Chapter 2
un Amour secret
Peu après le retour de lola le prince Arthur arriva. Il était très beau de magnifique cheveu blond un sourire doux comme le miel mais les yeux briant ils s aiment mais ils n' osent pas se le dirent . la petite Jument qui comprend tres vite se qui se passe essaient de les rapprochée mais ses effort son en vint .
Le souffle des premières rencontres s'était à peine dissipé que déjà, une nouvelle mélodie s'élevait dans l'air, tissée de murmures et de regards échangés. Lola, revenue de ses errances, retrouvait Scila dans leur refuge venteux, un lieu où le monde semblait suspendu. La jument, d'une douceur presque maternelle, la accueillait d'un hennissement doux, son flanc chaud pressé contre la jeune fille. Scila, avec son tempérament légèrement rebelle, portait en elle une attente silencieuse, un secret qui alourdissait son être de la promesse d'une nouvelle vie. Elle comprenait l'agitation de Lola, l'écho d'une présence nouvelle qui venait troubler la quiétude de leur monde.
Ce fut alors qu'il apparut, comme sorti des brumes d'un songe. Le prince Arthur. Sa beauté était celle des contes, une chevelure d'or pâle ruisselant sur ses épaules, un sourire aussi doux que le miel qui s'épanouissait sur ses lèvres. Mais c'étaient ses yeux, deux éclats de saphir taillé, qui captivaient le plus. Ils brillaient d'une lumière intérieure, une promesse voilée, une mélancolie subtile. Il s'approcha, d'abord avec une timidité hésitante, puis avec une assurance naissante, attirée par la présence de Lola.

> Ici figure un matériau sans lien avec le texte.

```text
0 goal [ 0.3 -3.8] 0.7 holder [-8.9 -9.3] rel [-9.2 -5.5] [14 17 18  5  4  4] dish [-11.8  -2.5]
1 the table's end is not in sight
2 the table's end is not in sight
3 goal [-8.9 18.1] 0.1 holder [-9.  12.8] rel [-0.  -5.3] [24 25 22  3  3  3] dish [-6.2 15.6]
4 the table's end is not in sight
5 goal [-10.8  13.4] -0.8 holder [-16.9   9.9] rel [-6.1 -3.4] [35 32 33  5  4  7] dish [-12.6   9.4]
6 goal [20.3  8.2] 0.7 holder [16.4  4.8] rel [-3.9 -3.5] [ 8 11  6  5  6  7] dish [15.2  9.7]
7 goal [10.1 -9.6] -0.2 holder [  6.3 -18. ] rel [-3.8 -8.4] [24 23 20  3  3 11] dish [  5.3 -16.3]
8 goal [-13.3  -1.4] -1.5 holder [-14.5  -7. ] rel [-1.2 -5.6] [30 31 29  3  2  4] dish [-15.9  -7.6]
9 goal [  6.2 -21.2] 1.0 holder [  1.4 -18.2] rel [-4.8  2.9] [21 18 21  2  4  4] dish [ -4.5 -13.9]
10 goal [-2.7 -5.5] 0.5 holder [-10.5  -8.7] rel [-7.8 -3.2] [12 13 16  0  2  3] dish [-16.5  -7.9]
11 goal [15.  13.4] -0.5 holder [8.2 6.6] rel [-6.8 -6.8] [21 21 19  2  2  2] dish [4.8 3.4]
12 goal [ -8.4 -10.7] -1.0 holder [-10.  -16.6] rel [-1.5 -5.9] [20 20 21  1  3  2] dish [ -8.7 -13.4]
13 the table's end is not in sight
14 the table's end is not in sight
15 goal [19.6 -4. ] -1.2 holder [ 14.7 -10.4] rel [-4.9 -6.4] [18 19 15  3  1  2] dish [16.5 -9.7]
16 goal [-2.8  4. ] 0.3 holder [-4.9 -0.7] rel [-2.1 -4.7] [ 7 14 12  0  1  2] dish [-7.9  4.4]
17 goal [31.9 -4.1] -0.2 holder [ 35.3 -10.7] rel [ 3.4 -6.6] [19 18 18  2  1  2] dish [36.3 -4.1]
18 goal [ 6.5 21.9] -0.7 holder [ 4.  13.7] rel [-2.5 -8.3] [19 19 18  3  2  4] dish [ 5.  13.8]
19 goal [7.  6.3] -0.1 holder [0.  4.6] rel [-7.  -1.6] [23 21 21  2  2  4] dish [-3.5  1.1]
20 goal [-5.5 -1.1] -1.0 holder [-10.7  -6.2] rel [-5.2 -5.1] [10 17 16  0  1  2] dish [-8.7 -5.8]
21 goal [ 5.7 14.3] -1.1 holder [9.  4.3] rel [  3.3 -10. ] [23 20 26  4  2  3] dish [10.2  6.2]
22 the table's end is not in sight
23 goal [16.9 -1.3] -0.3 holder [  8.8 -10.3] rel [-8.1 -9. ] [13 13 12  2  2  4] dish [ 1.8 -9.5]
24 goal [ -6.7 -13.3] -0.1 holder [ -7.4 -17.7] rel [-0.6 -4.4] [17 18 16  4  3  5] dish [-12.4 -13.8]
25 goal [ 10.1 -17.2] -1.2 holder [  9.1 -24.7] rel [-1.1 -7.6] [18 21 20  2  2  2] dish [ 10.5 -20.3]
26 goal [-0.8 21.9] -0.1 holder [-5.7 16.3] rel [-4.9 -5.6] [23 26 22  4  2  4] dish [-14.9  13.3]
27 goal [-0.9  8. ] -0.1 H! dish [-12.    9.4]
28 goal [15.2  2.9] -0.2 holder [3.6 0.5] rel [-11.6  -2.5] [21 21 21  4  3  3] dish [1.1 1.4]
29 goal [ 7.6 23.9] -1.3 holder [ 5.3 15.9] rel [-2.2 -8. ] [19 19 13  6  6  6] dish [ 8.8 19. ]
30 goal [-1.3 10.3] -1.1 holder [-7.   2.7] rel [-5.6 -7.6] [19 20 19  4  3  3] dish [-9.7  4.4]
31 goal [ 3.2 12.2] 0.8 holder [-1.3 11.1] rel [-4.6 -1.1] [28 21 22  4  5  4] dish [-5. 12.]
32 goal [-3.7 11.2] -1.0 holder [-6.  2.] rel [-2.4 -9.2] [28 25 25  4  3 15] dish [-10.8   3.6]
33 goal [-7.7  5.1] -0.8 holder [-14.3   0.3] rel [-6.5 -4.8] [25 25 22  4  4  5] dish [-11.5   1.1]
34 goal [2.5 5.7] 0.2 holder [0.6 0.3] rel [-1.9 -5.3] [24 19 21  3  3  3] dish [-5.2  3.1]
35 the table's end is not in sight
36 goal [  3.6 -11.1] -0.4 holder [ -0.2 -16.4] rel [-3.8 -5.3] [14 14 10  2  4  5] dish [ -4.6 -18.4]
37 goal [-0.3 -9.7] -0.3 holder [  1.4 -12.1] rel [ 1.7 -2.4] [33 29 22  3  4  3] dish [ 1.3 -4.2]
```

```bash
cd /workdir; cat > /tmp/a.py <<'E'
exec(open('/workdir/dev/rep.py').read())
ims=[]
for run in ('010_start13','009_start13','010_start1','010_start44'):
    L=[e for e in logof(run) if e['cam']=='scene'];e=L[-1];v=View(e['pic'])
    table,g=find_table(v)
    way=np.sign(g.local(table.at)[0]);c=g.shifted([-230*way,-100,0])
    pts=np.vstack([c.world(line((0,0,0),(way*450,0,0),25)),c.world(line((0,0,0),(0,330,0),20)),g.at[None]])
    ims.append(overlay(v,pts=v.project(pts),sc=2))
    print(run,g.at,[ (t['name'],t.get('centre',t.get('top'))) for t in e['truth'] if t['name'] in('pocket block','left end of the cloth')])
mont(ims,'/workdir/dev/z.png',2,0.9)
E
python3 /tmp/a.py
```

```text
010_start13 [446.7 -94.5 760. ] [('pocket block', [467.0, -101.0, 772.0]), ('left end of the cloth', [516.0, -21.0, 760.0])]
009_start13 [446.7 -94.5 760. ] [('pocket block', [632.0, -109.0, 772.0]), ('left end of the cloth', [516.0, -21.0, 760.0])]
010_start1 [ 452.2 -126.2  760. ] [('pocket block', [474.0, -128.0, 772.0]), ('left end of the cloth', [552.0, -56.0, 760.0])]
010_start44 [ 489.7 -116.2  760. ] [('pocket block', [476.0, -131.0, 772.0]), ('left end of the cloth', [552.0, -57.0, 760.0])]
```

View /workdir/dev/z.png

Leur rencontre fut un silence vibrant, un échange de regards qui en disait plus long que mille mots. Lola, d'ordinaire si calme, sentait son cœur battre la chamade, une émotion nouvelle et déroutante l'envahissant. Arthur, lui, semblait fasciné, captivé par la grâce tranquille de la jeune fille, par cette étincelle de rébellion mêlée à une profonde gentillesse qui émanait d'elle. Il y avait là, palpable, une attraction mutuelle, un fil invisible qui commençait à se tisser entre eux.
Scila, observatrice attentive, ne tarda pas à percevoir la naissance de ce sentiment. Elle sentait le trouble dans le regard de Lola, la façon dont ses joues s'empourpraient à la seule vue d'Arthur. Elle percevait aussi l'admiration dans les yeux du jeune prince, la façon dont il la regardait, comme s'il découvrait un trésor caché. L'air autour d'eux vibrait d'une tension électrique, d'un amour naissant qui n'osait pas encore se déclarer.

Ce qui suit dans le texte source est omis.